Nemea did not answer; she lept easily up onto the bed and stretched herself out along his side; laid out like that, she was as tall as he was, and they made for an intimidating sight. Jean left them in peace, ushered Mattie away from the doorway where she'd been gawking, and started to pull the door closed behind them before she thought better of it. No doubt Nemea was a very resourceful creature, but even she might struggle with a doorknob, and it would be best, Jean thought, to leave the door open, so Nemea could come and find her, if need be. In her heart, though, Jean dearly hoped she would not see the lioness again until breakfast.
"What happened to him, Jean?" Mattie asked her urgently, peering through the crack in the doorway as if to get a better look. Jean took Mattie by the elbow, and marched her smartly back to the kitchen, not wanting to answer such a question within sight of that bedroom door.
"I'll tell you what happened to him," Jean said darkly as they returned to their seats, and their supper. "He happened to himself. The man smelled like the inside of a whiskey barrel. God only knows how he made his way home in that state."
Drunk as a lord, while his father lay dying; Jean had been wondering what sort of man Lucien Blake was, and she rather thought he'd just answered that question for her, and she rather wished he hadn't, for the truth was bitterly disappointing. Great men have big souls, her mother had told her, and perhaps Lucien Blake could have been a great man, for he had quite the biggest daemon - the biggest soul - Jean had ever seen, but there was nothing great about him now, not to her eyes.
"His daemon-"
"Nemea," Jean supplied the name absently.
"Nemea. She seems lovely, Jean," Mattie said, her eyes wide and earnest. "And if she is, then he must be, too."

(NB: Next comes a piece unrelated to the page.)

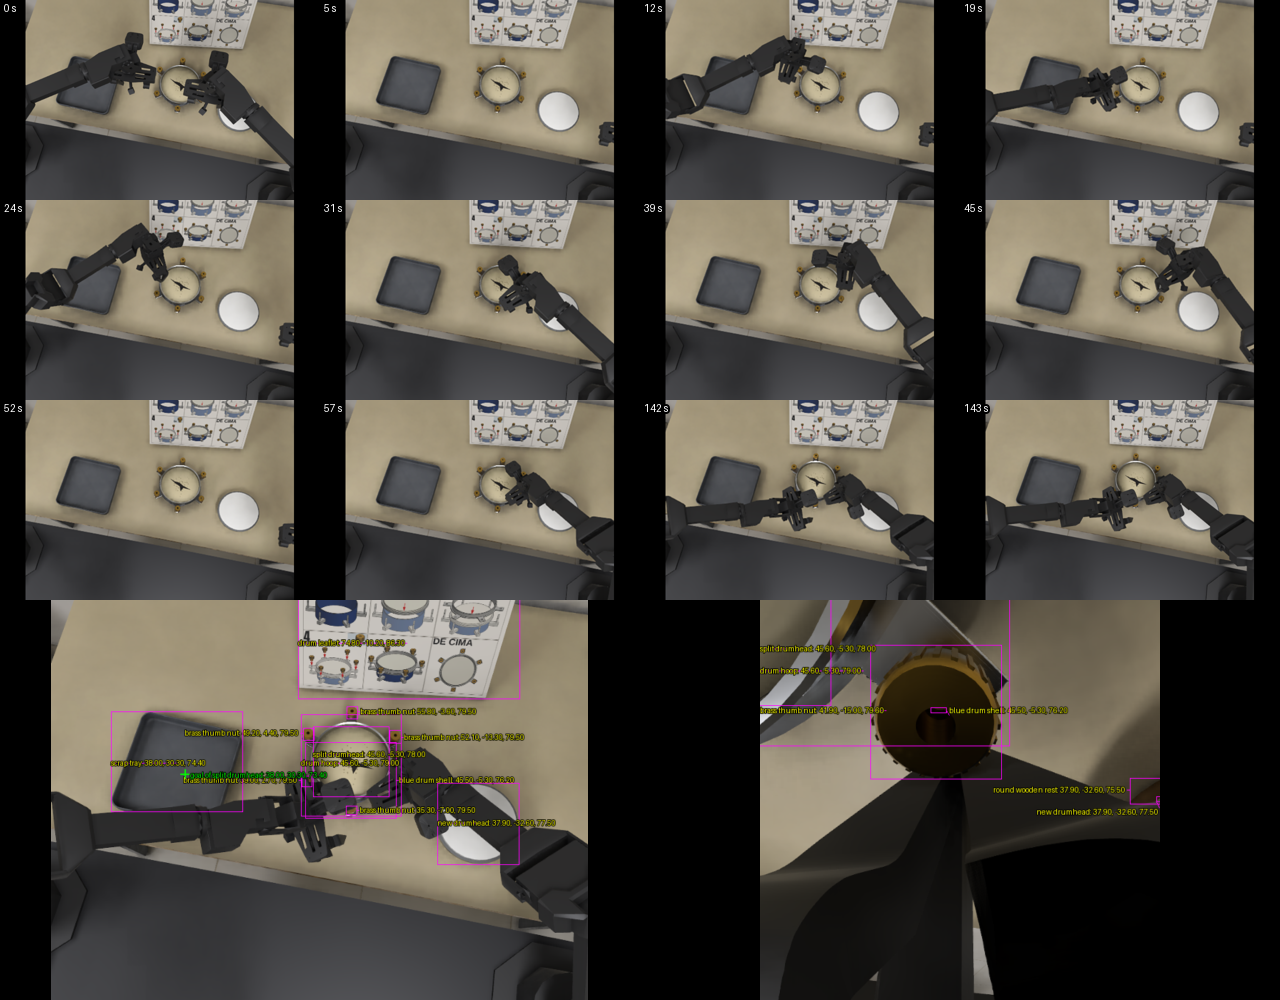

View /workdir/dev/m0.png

That was the part that Jean couldn't quite wrap her head around. Nemea had been polite and soft spoken; in fact, she'd said very little, and yet when she did speak she had several times admonished Lucien for his behavior. What could it mean, Jean wondered, that his daemon should seem to disapprove of his behavior? Did that mean that Lucien himself did not want to be like this, abrasive and drunk and irresponsible? Some people were at odds with their daemons, at odds with their very natures, and Jean knew a thing about that for she had been trying, all her life, to encourage Halcyon to settle down, and he had refused at every turn. Jean longed, most fervently, to rehabilitate her own heart into something more sedate, something less wild; was Lucien the opposite, made reckless somehow, and while his heart yearned for peace? It was a strange thought.
"Oh, she is, lovely, isn't she, Jean?" Halcyon came to light on her shoulder, and brushed his little head against her cheek affectionately, and Jean reached for him, trailed her fingertips over his feathers and sighed, just a little.
"She's awfully big," Osiris said, a little apprehensively, "but she is trying to take care of him."
"Perhaps he's simply had a bad day," Mattie suggested.
"I'm sure you're right," Jean agreed. Mostly, she just wanted to put an end to any further discussion about young Doctor Blake and his strange daemon, for the thought of them troubled her deeply. "Grief does all manner of things to people. We shall give Doctor Blake the benefit of the doubt. Now go on, Mattie, eat your supper before it gets cold."